Opération à cœur ouvert dans le Centre fédéral de chirurgie cardiaque et vasculaire à Tchéliabinsk.
RIA Novosrti/Aleksandre KondratukUn laboratoire de Samara, ville du sud-est de la Russie, développera des valves cardiaques artificielles. Le projet réunit l’Université d’État de médecine de Samara (SamSMU), l’Université Heinrich Heine de Düsseldorf et l’Université d’État aérospatiale de Samara (UEAS).
En attendant le cœur
Selon les statistiques du Centre scientifique de chirurgie cardiaque et vasculaire Bakoulev, près de 60 000 personnes attendent aujourd’hui une implantation de valve cardiaque en Russie. Alexandre Kolsanov, organisateur du projet et directeur de l’Institut du développement de l’innovation de SamSMU, nous a expliqué que, dans la plupart des cas, les patients se voient implanter des valves mécaniques. Après une telle opération, les patients sont contraints de prendre des anticoagulants toute leur vie. En outre, si l’opération est réalisée sur un enfant, la valve devra être remplacée, car le cœur grandit, contrairement à la valve mécanique.
Les valves biologiques ont également leurs inconvénients : leur mauvaise compatibilité qui entraîne la calcification - une pathologie lourde des processus métaboliques - et leur fragilité. Ces valves ne se remplissent pas de cellules de l’organisme, ne se renouvellent pas et s’usent rapidement. Ainsi, l’implantation doit être répétée.
Le travail du nouveau laboratoire permettra de fournir les cardiologues en valves biocompatibles et abordables, estime Kolsanov.
« La banque des tissus de SamSMU a plus de 25 ans, ces produits sont utilisés dans près de 60 régions de la Russie. Le développement des organes et des tissus nous a toujours intéressés. Nous avons une riche expérience de travail avec les biomatériaux, nous avons développé différents matériaux destinés à l’implantation, mais n’avons pas encore travaillé sur les valves », indique Alexandre Kolsanov.
Comment développer une valve ?
Dans un premier temps, les chercheurs russes envisagent d’utiliser l’expérience de l’Allemagne. Puis, en 2016-2017, ils comptent améliorer les technologies allemandes et les utiliser pour lancer leurs propres innovations.
À Samara, les valves seront développées grâce à l’ingénierie tissulaire. Pour cela, la valve devra être retirée du cœur du donateur. Ensuite, la matière cellulaire sera retirée de la valve cardiaque dans un environnement « propre » spécial afin de garantir sa compatibilité immunologique avec l’homme. Le produit ainsi obtenu sera préparé pour la conservation et l’implantation.
Le développement de chaque valve nécessite un organe, mais dans ce cas, il est plus facile de fabriquer le « produit biologique » - les exigences à l’égard du donateur sont beaucoup moins nombreuses que pour une implantation classique.
La modification physique, cellulaire et biomoléculaire des valves est l’étape suivante du développement. Contrairement aux technologies existantes, les valves modifiées s’assimilent plus rapidement, grandissent avec le patient et ne demandent pas d’assistance médicamenteuse.
Projets d’avenir
Kolsanov souligne que les valves ne sont que la première étape. Le laboratoire doit maîtriser l’expérience mondiale en matière de décellularisation (procédure de destruction des cellules d’un organe visant à ne conserver que la carcasse de tissus conjonctifs).
« Dès l’année prochaine, nous envisageons de développer des vaisseaux et des uretères. Puis nous nous attaquerons au cœur, aux poumons et aux reins. Ensuite, nous travaillerons sur les méthodes permettant d’accélérer l’assimilation », a confié M. Kolsanov à RBTH.

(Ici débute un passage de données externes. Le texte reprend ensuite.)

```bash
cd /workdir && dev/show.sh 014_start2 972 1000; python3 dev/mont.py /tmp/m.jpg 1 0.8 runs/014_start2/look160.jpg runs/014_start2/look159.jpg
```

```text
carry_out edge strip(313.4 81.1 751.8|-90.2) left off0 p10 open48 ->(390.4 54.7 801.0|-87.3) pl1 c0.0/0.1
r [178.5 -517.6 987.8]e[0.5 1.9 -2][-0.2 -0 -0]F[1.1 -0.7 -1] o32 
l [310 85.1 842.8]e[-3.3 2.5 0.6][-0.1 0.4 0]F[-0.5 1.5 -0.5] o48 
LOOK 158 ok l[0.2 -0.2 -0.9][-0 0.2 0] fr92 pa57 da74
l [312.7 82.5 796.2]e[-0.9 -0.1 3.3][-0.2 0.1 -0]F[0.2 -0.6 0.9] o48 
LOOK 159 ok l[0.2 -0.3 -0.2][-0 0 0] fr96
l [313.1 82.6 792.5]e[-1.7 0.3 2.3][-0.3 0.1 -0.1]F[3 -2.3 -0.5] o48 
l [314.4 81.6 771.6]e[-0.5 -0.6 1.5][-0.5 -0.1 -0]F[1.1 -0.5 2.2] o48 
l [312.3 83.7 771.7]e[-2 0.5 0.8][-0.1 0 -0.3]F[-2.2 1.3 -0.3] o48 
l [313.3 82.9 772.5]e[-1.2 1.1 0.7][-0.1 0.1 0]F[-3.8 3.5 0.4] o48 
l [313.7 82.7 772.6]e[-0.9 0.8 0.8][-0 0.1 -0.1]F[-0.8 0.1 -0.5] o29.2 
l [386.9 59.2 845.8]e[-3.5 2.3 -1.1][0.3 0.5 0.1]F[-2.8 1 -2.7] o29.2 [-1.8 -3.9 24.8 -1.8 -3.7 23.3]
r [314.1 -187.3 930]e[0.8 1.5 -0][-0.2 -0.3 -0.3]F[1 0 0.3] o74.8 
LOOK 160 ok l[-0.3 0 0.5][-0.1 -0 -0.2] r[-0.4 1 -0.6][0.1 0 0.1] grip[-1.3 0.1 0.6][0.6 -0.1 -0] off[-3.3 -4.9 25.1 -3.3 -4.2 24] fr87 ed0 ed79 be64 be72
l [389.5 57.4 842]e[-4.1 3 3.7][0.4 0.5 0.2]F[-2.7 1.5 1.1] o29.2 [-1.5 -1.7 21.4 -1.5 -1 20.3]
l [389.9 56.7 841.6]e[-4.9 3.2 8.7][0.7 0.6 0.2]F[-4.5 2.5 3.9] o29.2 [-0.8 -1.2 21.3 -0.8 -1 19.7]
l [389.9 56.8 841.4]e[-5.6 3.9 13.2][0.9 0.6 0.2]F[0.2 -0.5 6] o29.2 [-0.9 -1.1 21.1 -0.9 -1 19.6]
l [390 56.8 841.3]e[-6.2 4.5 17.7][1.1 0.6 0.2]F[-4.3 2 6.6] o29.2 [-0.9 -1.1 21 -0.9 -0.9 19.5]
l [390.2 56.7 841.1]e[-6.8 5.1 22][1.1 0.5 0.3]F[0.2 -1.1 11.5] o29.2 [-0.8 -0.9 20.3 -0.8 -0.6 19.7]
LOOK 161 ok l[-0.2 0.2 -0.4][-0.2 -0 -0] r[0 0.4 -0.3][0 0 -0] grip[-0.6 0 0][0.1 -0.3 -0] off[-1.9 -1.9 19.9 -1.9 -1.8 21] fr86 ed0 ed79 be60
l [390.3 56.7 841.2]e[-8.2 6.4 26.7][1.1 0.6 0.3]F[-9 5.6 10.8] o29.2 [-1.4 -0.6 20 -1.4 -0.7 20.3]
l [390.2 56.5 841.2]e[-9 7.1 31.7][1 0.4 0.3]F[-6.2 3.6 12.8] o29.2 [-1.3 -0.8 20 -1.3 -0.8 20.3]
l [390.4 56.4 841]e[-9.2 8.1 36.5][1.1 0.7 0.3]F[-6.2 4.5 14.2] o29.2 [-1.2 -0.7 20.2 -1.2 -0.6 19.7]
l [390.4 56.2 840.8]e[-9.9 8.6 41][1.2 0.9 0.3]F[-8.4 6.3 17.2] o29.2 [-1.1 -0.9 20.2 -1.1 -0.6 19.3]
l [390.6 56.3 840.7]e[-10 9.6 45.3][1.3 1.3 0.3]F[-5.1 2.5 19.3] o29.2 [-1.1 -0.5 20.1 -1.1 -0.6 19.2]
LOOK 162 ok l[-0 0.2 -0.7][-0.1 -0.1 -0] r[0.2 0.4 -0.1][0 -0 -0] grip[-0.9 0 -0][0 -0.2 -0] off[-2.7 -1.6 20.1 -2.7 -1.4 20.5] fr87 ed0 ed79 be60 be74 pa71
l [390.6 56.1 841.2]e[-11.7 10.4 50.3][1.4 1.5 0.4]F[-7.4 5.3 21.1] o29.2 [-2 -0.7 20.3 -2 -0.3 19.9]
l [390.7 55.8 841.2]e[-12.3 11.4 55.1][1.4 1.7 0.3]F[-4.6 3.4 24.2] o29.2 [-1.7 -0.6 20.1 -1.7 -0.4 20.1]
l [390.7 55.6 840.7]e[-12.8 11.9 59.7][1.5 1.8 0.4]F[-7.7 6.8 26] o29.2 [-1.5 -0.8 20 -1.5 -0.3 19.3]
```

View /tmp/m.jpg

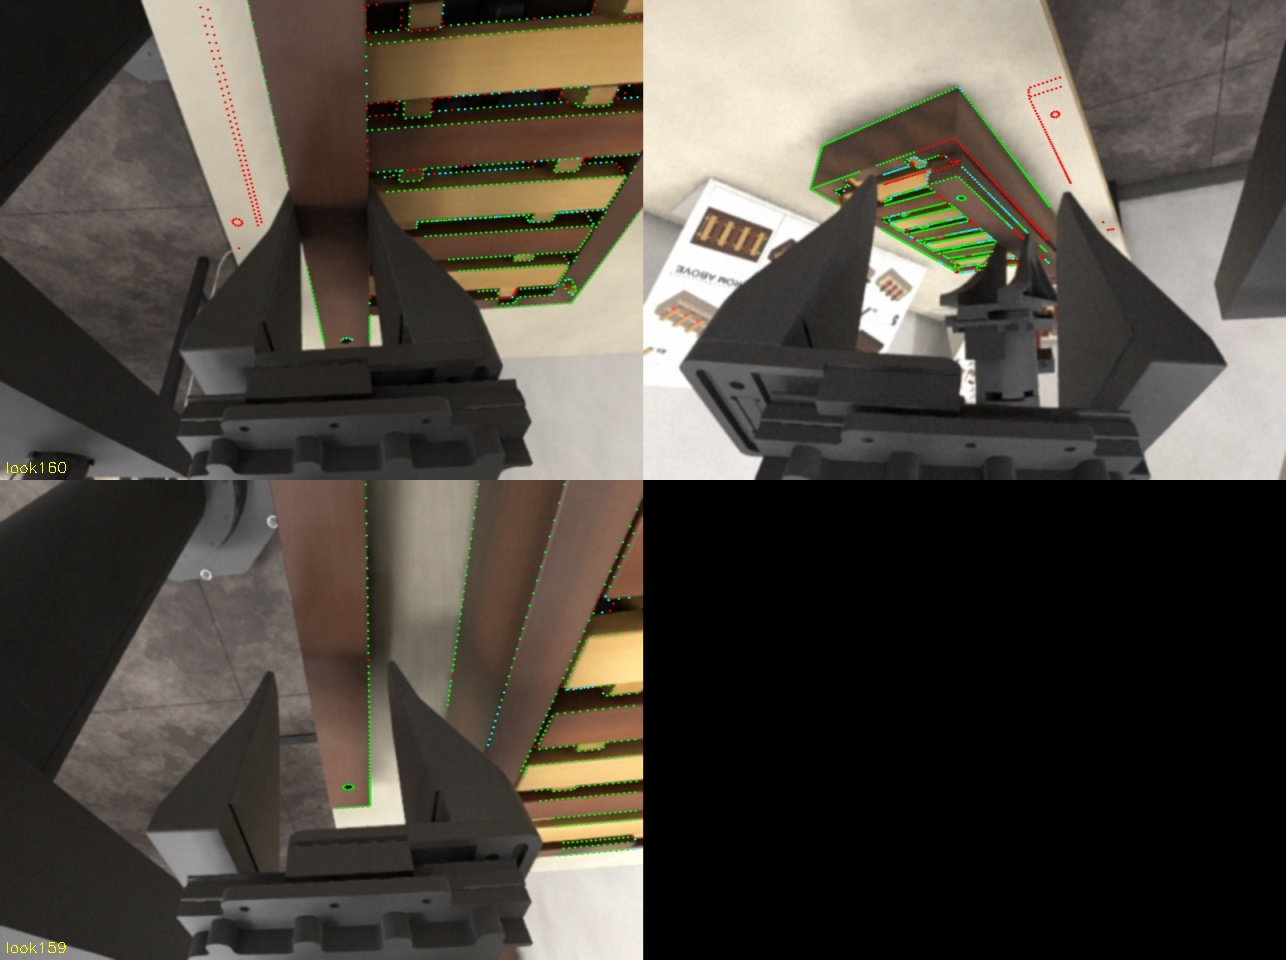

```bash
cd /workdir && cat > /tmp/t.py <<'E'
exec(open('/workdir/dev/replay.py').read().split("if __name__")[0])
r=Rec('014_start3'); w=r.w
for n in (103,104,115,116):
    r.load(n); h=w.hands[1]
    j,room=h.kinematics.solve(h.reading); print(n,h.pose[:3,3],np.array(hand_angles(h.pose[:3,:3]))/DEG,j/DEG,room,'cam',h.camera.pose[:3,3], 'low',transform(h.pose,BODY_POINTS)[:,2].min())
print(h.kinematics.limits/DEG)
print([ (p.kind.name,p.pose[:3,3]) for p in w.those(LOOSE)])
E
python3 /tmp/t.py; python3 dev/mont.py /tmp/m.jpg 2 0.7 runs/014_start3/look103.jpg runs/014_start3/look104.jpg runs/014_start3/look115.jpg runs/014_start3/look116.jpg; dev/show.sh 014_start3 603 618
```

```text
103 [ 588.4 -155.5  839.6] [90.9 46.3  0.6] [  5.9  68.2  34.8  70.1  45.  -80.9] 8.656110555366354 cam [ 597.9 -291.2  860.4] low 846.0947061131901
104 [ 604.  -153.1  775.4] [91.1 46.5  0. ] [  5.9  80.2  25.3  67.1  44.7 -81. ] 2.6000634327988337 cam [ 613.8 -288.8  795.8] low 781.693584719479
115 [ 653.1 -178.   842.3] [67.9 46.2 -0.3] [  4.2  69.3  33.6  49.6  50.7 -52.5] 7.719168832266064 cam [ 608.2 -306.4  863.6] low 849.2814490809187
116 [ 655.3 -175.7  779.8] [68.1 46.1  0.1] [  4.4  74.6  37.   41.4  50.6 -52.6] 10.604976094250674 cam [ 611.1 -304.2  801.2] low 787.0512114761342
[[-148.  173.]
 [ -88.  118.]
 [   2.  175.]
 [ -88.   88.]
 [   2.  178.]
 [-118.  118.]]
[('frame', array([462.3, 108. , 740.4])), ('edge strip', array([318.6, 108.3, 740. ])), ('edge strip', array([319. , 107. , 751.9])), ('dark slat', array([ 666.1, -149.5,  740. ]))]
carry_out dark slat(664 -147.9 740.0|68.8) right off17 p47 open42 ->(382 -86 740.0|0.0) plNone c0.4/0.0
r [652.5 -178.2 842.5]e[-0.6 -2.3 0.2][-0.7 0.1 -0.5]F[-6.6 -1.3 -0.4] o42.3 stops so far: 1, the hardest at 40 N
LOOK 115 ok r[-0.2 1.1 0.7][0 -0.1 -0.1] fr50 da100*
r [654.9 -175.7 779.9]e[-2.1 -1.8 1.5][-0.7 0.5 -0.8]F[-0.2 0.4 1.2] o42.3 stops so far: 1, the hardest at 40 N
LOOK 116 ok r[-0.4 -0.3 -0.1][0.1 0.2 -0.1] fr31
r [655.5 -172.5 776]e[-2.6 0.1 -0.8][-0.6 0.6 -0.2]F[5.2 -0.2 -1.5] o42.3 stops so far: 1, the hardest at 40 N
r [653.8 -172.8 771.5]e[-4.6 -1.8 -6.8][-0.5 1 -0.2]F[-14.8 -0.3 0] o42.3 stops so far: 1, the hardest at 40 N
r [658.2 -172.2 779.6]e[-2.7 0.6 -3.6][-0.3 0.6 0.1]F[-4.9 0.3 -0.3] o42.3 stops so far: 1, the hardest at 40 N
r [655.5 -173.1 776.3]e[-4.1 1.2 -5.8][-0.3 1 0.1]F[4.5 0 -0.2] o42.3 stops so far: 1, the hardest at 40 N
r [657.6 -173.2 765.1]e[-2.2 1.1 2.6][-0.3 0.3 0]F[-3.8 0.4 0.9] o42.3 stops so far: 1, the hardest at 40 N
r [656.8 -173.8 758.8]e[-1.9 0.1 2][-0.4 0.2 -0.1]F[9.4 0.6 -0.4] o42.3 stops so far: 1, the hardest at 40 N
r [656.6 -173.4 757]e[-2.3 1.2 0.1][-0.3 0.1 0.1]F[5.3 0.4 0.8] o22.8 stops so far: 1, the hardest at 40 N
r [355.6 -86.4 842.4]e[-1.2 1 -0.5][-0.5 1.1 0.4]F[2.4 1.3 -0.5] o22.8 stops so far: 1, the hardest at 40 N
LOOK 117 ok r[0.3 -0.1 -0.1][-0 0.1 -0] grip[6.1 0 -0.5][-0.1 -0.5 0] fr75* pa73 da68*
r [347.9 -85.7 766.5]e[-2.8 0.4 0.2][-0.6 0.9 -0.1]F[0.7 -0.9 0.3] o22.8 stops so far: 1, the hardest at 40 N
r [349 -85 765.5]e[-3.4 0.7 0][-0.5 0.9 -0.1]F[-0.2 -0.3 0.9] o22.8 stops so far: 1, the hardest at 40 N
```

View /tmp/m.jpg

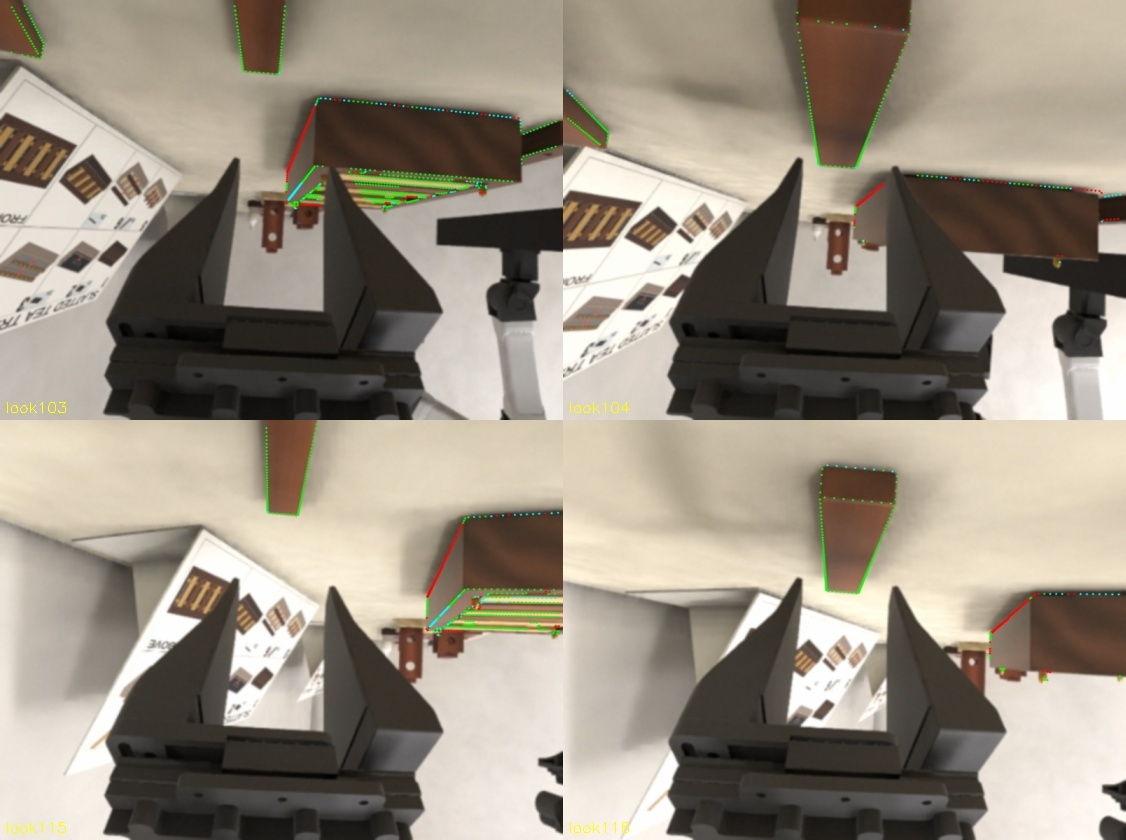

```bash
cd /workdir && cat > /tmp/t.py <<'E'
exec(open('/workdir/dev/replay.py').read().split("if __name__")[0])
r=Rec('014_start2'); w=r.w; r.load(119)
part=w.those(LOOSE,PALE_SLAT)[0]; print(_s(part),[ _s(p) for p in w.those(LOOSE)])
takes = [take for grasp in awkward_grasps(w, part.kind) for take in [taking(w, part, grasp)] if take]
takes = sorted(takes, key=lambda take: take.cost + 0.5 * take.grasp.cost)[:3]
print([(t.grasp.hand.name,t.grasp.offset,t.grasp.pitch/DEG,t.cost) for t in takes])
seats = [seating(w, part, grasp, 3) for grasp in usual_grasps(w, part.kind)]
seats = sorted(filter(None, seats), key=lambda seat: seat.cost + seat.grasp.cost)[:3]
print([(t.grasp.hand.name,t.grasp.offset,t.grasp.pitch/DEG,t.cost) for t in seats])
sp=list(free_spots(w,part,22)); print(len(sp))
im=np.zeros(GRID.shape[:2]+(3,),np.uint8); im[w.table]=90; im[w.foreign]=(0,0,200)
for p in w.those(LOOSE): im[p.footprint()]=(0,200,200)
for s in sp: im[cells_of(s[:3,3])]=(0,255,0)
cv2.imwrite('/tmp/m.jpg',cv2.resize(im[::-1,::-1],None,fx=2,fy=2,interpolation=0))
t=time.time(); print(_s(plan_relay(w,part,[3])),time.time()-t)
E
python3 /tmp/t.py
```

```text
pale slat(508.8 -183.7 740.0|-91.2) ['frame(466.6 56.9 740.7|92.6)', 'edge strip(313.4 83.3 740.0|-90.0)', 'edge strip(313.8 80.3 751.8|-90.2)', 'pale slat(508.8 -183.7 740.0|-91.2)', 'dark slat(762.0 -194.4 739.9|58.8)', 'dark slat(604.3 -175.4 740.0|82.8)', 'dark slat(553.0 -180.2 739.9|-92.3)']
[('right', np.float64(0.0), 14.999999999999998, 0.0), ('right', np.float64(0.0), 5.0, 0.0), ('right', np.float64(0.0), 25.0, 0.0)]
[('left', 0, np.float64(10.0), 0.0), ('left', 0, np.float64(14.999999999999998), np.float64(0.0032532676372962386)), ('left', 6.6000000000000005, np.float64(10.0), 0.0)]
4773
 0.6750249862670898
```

Les valves seront implantées dans les centres de cardiologie. D’abord, à Samara et dans la région de Samara, puis dans les grands centres fédéraux de Russie, puis dans les pays de l’Union douanière (Russie, Biélorussie, Kazakhstan, ndlr). D’ici cinq ans, les scientifiques envisagent de commencer la vente de valves dans les pays de l’Union européenne. Les fondateurs du laboratoire estiment que le coût des valves développées en Russie sera inférieur à celles produites ailleurs dans le monde, pour une qualité équivalente.
« Dans les cinq-dix prochaines années, les technologies régénératives feront baisser la demande pour les organes artificiels. Je suis convaincu que l’avenir appartient à la médecine régénérative. Mais l’exportation des objets biologiques hors du pays est soumise à des autorisations spéciales, ainsi les chercheurs devront surmonter certains obstacles. Une commission spéciale a été créée par le Comité des douanes de la Fédération de Russie, elle étudie chaque question séparément et ses décisions ne vont pas toujours dans le sens des concepteurs. Malheureusement, les sociétés résidentes de Skolkovo ont déjà été confrontées à ce type de problèmes ».